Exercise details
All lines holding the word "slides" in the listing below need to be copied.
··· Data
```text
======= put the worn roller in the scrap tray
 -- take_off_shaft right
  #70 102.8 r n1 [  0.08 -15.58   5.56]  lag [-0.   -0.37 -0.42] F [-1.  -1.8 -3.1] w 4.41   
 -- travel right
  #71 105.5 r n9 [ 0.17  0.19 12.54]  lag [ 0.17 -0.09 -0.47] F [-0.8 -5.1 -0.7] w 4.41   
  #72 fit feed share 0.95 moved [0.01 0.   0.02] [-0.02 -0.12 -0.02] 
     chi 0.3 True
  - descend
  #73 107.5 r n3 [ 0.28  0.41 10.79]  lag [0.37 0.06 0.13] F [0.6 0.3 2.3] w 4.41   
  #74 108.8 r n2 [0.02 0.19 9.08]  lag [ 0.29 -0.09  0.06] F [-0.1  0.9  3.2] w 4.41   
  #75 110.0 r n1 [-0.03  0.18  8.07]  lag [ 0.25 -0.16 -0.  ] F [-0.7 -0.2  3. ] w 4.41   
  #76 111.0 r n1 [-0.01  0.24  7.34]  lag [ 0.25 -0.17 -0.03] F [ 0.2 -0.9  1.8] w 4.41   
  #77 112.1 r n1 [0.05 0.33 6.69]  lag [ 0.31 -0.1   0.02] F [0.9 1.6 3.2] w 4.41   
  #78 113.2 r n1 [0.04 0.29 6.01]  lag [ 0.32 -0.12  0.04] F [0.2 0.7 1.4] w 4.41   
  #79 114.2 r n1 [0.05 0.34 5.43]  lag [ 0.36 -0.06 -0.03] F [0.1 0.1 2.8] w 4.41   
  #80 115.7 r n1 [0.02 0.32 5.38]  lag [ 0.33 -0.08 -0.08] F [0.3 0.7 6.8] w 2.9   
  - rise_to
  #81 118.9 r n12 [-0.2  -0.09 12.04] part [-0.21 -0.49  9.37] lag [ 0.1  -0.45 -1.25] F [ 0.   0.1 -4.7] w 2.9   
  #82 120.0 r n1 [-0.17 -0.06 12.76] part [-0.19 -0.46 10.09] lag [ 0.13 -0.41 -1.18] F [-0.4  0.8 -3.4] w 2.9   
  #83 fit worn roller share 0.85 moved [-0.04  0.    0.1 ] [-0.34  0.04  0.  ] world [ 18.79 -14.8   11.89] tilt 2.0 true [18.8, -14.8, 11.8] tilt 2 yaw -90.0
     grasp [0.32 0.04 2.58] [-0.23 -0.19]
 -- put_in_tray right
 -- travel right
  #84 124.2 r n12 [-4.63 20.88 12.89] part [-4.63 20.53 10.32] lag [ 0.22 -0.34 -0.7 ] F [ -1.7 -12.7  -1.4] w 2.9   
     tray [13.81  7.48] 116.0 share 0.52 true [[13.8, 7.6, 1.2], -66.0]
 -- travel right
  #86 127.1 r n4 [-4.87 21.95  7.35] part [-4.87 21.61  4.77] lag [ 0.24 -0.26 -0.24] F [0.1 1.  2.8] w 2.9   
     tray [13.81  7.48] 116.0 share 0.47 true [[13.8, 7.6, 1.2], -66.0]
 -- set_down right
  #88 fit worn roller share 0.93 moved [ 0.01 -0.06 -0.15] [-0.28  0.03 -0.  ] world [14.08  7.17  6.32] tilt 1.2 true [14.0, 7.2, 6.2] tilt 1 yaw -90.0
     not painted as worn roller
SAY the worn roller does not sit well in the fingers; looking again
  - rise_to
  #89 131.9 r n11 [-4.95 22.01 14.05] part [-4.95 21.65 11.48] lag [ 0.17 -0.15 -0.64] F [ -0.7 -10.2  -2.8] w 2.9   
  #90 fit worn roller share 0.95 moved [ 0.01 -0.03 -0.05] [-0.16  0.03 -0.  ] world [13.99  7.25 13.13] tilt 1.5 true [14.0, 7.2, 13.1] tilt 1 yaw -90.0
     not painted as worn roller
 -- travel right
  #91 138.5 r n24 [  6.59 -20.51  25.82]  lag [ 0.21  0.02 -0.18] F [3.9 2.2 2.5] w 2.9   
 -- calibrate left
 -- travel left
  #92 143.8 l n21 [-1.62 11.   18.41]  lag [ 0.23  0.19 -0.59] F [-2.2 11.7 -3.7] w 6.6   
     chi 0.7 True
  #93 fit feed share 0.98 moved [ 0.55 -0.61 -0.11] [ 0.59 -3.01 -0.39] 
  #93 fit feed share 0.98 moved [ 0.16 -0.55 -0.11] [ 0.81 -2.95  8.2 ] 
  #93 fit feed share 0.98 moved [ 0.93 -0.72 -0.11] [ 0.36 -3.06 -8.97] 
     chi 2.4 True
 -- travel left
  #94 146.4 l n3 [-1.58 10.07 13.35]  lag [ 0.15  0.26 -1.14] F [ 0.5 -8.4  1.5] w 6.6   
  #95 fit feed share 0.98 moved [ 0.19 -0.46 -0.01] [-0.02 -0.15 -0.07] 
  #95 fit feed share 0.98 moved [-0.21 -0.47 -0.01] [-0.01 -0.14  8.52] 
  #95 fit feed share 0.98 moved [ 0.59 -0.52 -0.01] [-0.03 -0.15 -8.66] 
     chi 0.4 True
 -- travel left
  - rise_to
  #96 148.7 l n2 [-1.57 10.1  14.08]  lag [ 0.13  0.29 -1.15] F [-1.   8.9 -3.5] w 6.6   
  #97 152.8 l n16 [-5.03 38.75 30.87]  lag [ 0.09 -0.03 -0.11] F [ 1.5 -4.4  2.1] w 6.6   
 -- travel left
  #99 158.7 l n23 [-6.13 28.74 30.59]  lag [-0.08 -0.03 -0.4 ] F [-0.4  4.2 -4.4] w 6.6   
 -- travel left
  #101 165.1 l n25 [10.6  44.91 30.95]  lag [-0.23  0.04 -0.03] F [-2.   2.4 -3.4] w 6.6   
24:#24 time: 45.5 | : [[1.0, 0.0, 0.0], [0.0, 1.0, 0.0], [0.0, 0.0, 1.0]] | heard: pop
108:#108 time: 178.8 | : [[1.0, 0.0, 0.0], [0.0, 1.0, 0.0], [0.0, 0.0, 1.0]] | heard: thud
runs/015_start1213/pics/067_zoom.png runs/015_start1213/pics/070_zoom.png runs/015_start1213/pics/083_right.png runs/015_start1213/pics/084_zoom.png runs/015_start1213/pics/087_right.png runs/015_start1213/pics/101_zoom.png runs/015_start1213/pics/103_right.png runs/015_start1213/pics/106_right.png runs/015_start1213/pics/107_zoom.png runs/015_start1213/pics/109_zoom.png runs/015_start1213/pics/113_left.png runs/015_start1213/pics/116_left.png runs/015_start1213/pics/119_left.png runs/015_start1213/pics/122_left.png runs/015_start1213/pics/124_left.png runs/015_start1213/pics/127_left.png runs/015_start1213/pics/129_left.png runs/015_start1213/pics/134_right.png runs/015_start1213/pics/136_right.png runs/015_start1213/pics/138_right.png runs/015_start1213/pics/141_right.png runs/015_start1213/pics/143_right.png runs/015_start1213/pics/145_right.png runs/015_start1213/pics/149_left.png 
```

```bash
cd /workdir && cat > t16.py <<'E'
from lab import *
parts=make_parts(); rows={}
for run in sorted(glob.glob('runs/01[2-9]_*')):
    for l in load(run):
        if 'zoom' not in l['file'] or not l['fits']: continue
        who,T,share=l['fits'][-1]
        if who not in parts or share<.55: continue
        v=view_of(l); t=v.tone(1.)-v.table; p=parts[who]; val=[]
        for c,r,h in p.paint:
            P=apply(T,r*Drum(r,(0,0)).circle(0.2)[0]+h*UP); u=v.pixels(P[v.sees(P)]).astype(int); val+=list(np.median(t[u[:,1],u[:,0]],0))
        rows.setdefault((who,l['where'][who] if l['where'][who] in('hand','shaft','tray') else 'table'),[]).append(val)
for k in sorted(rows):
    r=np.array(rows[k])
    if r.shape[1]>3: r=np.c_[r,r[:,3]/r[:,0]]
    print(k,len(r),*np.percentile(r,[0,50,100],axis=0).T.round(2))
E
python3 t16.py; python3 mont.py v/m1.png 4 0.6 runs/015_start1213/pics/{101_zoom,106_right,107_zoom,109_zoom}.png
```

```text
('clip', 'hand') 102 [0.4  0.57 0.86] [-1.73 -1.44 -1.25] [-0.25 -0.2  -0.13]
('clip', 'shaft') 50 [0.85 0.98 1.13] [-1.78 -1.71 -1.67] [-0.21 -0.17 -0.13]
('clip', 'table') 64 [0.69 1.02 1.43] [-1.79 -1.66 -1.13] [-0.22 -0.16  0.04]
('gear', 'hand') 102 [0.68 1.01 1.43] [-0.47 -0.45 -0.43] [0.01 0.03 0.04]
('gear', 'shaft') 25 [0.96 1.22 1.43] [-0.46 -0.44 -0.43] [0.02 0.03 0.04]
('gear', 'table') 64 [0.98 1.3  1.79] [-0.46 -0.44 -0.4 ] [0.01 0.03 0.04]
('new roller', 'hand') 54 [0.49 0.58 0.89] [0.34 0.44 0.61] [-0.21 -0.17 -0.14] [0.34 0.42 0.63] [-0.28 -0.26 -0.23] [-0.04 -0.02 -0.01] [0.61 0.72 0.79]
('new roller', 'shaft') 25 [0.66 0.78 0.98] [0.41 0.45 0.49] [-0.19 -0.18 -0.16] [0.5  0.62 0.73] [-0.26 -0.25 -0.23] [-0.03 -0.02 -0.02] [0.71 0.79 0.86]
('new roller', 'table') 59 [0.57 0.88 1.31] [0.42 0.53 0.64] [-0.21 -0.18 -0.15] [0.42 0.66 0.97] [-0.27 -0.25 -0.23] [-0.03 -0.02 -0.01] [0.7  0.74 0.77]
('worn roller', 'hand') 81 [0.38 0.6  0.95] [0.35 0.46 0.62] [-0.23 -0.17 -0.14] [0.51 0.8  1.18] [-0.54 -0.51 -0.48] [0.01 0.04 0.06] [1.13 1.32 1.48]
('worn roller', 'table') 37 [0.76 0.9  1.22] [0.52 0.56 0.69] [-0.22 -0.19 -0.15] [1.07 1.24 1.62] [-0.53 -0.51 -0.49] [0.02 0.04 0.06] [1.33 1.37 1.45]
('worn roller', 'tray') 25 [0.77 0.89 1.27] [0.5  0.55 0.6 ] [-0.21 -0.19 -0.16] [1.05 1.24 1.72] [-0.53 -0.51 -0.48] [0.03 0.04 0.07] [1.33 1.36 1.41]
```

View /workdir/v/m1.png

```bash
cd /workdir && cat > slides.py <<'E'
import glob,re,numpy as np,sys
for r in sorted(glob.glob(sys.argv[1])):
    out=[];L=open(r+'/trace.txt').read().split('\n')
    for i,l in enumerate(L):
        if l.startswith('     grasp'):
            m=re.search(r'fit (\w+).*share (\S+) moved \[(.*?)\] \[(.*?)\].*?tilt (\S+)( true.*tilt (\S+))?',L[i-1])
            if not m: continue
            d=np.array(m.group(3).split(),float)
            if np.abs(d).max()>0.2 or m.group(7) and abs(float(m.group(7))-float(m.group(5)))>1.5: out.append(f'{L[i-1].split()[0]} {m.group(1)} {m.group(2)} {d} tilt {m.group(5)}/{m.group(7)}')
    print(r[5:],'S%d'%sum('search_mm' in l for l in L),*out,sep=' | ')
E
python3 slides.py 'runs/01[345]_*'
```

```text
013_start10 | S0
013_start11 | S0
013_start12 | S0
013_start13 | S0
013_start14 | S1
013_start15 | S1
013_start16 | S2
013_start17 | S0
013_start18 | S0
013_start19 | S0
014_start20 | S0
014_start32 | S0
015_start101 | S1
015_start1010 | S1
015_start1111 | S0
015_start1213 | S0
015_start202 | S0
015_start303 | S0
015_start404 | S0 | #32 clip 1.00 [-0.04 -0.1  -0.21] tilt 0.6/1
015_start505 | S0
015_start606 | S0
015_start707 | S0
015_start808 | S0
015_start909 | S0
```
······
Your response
cd /workdir && cat > slides.py <<'E'
python3 slides.py 'runs/01[345]_*'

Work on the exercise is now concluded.